Elements of style.
While the villanelle’s repeating lines and constant rhyme scheme requires deftness in choosing an end-of-line word with a multiple rhyming syllable, its construction falls right into the lap of storytelling. Like stories, villanelles tend to have a beginning element (first tercet), development (second through fourth tercets) and resolution/conclusion (final quatrain). Thus, they feel rhythmic and musical to the spoken voice, and they build in momentum, intensity, and impact.
When beginning to compose your villanelle, spend extra time brainstorming and revising the two refrains. Because they’ll repeat several times throughout the poem, these lines will be your reader’s focus. The other content should work to alter the meaning of the refrains as they repeat throughout the piece. This will heighten your reader’s experience of the language the material will remain, but the message will twist and change as the poem progresses.
Attention to detail.
A recent villanelle by New Formalist adherent Harvey Stanbrough (from his National Book Award-nominated collection, Beyond the Masks) illustrates the process of writing the form. Stanbrough’s poem, "Roses?", draws from his skill as an astute observer. When he teaches observation workshops, Stanbrough often sends students into a grove of trees. He instructs them to look at the bark and write about the shades, textures, and striations they see. If they write material like, "The bark is brown," he sends them back into the grove because he, the poet, sees countless shades of brown, as well as other colors.

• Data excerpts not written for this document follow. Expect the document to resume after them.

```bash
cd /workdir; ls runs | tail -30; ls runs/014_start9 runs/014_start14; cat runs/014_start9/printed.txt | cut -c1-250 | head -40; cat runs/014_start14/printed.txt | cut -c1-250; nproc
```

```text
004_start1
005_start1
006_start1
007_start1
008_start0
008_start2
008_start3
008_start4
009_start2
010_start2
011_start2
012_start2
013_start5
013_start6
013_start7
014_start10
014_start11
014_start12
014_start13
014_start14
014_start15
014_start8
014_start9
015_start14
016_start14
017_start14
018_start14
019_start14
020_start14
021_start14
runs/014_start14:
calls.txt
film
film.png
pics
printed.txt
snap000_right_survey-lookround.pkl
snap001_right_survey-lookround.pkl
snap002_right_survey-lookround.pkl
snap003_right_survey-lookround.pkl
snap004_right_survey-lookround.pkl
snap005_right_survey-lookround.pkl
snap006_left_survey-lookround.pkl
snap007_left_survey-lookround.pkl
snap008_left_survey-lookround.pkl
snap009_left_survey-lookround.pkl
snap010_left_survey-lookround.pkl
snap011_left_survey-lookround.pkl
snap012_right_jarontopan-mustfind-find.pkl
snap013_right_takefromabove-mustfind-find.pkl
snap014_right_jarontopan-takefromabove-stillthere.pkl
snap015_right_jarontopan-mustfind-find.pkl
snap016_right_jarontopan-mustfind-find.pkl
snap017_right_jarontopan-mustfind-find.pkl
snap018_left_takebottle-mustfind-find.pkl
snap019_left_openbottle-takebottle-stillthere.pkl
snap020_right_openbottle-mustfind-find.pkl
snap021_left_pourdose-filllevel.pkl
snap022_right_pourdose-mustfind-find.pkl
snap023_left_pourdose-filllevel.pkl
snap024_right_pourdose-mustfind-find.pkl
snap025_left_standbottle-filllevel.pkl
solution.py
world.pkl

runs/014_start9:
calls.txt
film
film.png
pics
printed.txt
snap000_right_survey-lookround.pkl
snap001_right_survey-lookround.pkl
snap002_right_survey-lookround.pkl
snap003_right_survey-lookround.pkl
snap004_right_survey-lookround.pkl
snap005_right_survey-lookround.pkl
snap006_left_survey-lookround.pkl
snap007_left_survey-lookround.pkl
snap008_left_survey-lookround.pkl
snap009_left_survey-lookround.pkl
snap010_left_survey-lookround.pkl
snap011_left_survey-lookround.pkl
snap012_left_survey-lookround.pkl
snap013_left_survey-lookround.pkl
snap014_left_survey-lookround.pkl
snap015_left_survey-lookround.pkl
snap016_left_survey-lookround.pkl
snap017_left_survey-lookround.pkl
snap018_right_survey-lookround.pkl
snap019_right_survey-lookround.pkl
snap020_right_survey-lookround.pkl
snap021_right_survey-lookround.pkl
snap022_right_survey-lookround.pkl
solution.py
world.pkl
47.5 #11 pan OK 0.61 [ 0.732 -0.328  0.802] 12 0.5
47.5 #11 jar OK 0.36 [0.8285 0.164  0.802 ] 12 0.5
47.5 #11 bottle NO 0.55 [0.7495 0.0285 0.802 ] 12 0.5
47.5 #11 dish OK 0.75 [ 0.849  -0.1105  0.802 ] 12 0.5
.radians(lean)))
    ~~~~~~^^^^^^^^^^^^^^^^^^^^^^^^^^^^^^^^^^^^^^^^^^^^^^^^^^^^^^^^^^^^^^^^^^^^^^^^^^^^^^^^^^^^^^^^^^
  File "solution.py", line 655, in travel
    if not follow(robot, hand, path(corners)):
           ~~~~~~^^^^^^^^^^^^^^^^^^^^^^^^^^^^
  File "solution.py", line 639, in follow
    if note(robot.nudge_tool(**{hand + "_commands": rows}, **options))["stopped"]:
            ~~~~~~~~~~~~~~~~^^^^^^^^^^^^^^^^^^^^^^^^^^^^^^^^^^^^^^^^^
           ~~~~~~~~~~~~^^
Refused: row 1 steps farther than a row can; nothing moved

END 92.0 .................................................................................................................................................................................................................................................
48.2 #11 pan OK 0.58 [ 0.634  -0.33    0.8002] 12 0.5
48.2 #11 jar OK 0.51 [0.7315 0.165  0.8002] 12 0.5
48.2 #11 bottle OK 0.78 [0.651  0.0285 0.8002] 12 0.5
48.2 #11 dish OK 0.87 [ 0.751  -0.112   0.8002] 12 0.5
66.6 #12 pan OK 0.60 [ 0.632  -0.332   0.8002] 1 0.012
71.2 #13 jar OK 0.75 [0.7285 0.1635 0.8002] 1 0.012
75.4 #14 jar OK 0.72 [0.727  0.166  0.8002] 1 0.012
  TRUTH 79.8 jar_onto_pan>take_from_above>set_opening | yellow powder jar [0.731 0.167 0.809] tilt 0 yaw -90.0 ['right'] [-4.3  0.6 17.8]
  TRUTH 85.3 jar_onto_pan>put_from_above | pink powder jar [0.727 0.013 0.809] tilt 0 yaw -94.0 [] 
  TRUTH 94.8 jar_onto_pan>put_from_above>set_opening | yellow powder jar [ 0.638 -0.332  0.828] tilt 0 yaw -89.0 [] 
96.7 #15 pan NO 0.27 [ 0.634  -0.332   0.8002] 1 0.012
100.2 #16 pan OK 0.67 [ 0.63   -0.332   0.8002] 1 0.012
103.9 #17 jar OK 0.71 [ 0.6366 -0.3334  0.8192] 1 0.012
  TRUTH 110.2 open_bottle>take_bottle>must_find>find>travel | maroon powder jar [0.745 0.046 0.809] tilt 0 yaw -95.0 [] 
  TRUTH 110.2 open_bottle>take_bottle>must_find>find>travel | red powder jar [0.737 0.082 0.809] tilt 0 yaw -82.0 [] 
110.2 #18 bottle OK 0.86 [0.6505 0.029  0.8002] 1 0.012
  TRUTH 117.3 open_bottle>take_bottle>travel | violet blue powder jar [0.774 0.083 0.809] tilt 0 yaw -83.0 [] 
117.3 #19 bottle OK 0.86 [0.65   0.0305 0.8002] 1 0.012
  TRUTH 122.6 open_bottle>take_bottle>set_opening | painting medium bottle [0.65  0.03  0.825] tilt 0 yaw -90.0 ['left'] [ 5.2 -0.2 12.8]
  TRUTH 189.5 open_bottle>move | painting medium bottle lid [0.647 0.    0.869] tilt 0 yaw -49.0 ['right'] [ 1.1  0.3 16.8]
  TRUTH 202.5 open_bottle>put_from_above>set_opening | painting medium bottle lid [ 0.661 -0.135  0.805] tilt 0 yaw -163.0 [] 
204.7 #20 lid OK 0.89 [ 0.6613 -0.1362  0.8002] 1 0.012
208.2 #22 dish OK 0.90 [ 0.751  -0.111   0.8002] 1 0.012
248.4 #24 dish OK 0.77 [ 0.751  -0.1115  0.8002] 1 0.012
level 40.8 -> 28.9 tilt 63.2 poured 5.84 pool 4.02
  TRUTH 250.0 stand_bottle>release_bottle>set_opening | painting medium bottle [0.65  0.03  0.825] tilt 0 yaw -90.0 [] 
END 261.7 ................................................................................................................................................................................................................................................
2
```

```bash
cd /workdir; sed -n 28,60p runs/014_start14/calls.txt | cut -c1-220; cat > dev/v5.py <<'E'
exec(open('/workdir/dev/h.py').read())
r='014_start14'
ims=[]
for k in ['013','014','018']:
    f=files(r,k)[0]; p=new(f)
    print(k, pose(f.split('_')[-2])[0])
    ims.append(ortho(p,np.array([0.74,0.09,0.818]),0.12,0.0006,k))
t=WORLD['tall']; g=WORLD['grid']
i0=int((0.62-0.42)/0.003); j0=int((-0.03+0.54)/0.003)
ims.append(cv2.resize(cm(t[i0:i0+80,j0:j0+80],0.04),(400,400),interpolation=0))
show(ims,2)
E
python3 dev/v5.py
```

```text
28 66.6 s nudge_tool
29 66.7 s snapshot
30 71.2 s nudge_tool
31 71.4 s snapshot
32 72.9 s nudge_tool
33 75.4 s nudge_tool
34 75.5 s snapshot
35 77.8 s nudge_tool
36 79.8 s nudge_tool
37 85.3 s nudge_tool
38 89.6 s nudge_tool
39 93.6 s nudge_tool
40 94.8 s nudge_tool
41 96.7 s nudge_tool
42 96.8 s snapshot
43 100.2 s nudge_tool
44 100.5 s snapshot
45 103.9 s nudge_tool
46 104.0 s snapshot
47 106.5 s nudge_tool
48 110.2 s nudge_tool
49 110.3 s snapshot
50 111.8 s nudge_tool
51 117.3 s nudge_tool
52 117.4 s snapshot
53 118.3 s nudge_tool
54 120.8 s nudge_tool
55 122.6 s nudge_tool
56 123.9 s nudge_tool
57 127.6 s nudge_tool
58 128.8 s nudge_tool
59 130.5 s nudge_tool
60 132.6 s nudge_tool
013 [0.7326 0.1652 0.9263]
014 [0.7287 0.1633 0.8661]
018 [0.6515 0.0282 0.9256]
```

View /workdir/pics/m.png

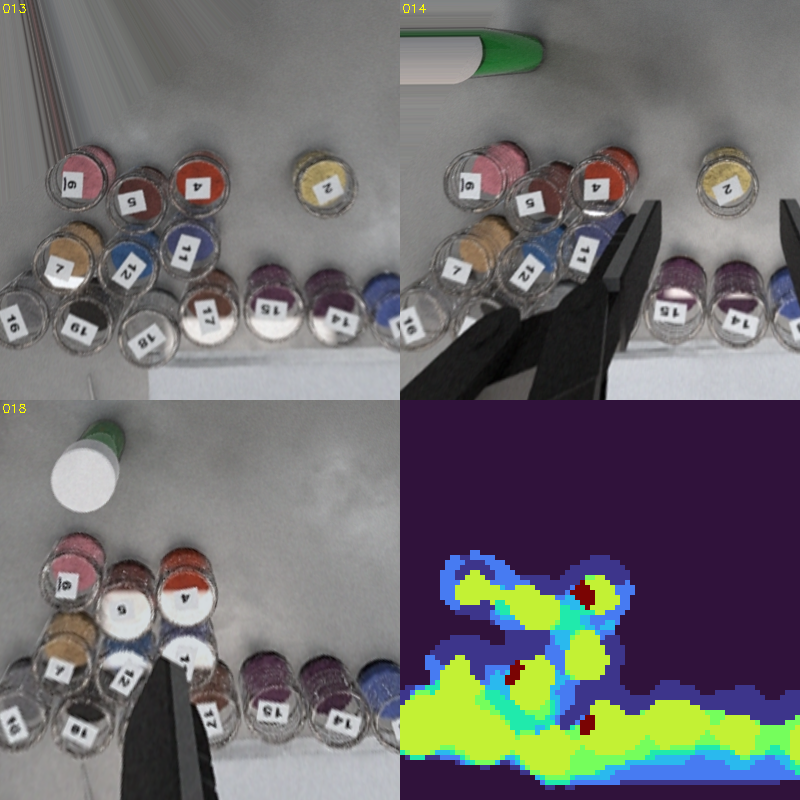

This process of returning is similar to a reader’s experience with the villanelle. As the reader rediscovers the refrains as they repeat through the poem, he or she will learn something new about the poem and themselves. Pay special attention to how your refrains contort and change in this verse form.
Setting the tone.
To begin, Stanbrough sets up the poem by creating a fine rhyming couplet (the baseline couplet) that will become the alternating refrain lines. He then splits the couplet with a movement line, completing the opening tercet:
When pink and red entwine, their dreams to share
and climb as one, combining strength and grace,
then will the scents of roses fill the air.
He’s already characterized the two roses and their life mission: to grow as one. This metaphor for sacred relationship also shows the vital role of the first tercet in setting the tone for the villanelle. The sounds Stanbrough chose to serve as his two root rhymes (-air/-are and –ace) feed countless rhyming words, which is the villanelle writer’s goal. He has already made his job easier.
Every word counts.
Stanbrough begins his development phase by focusing on the pink rose, but then brings us back to the core theme by closing with each half of the baseline couplet. He provides succinct descriptions of the rose’s feminine attributes in just two lines and 20 syllables per stanza, then "sings" the refrain. Every word counts in villanelle.
The pink, its petals soft, its scent a rare
and gentle one, will take its rightful place
when pink and red entwine, their dreams to share.
Notice how Stanbrough adds to the sensation of this pink-red combination. Not only do we understand how the colors will work together, but we have this sense of smell that could heighten the experience. You almost have to wonder about the refrain, as well. Can we think of the dreams of these roses as their scents? Here’s the next stanza:
No longer will the wind easily pare
the strengthened petals from the coral face;
then will the scents of roses fill the air.
At this point in the villanelle writing process, poets should start to gain a realization of how well their refrains will repeat and work throughout the piece. Although you’ve already give your refrains a lot of thought prior to even beginning your poem, here’s an optimum place to pause and revise.
Stanbrough proceeds to describe how the masculinity of the red rose will be softened and humbled by joining with the pink rose. The opening two lines of each stanza fuse so tightly with the bottom refrain line that each tercet could stand alone as a mini-poem. In addition, the poem builds through its rethinking and reconfiguration of the refrains:
The red, upon a stem that’s long and fair,
will learn humility and grow in grace
when red and pink entwine, their dreams to share.
No longer will pride outweigh the carethat ‘neath the sun, all have an equal place;
then will the scents of roses fill the air,
Then the conclusion: how red and pink will grow as one, having fused their strengths and either shorn away or transformed their weaknesses. The final line is nothing less than the reward of a deep love as it touches those around the two roses.
and each of them, with petals strong and fair,
will give and take with ease and grow in pace
when red and pink entwine, their dreams to share,
Then will the scents of roses fill the air.
Stanbrough closes the poem with complete smoothness and grace, not only showing sensitivity to his subject but also good craftsmanship. While being kept distant throughout the entirety of the poem, the two refrains come together (much like the two roses do). Just as the petals "will give and take with ease and grow and pace," these two refrains fuel the blooming of this villanelle.
So as you begin to construct your own villanelle, think about how you’re going to take advantage of this unique form. Stanbrough focuses his poem on two distinct roses coming together, and this reads as a perfect match for the eventual coming together of the two refrains of the villanelle. How are you going to match the content to the movement of the form?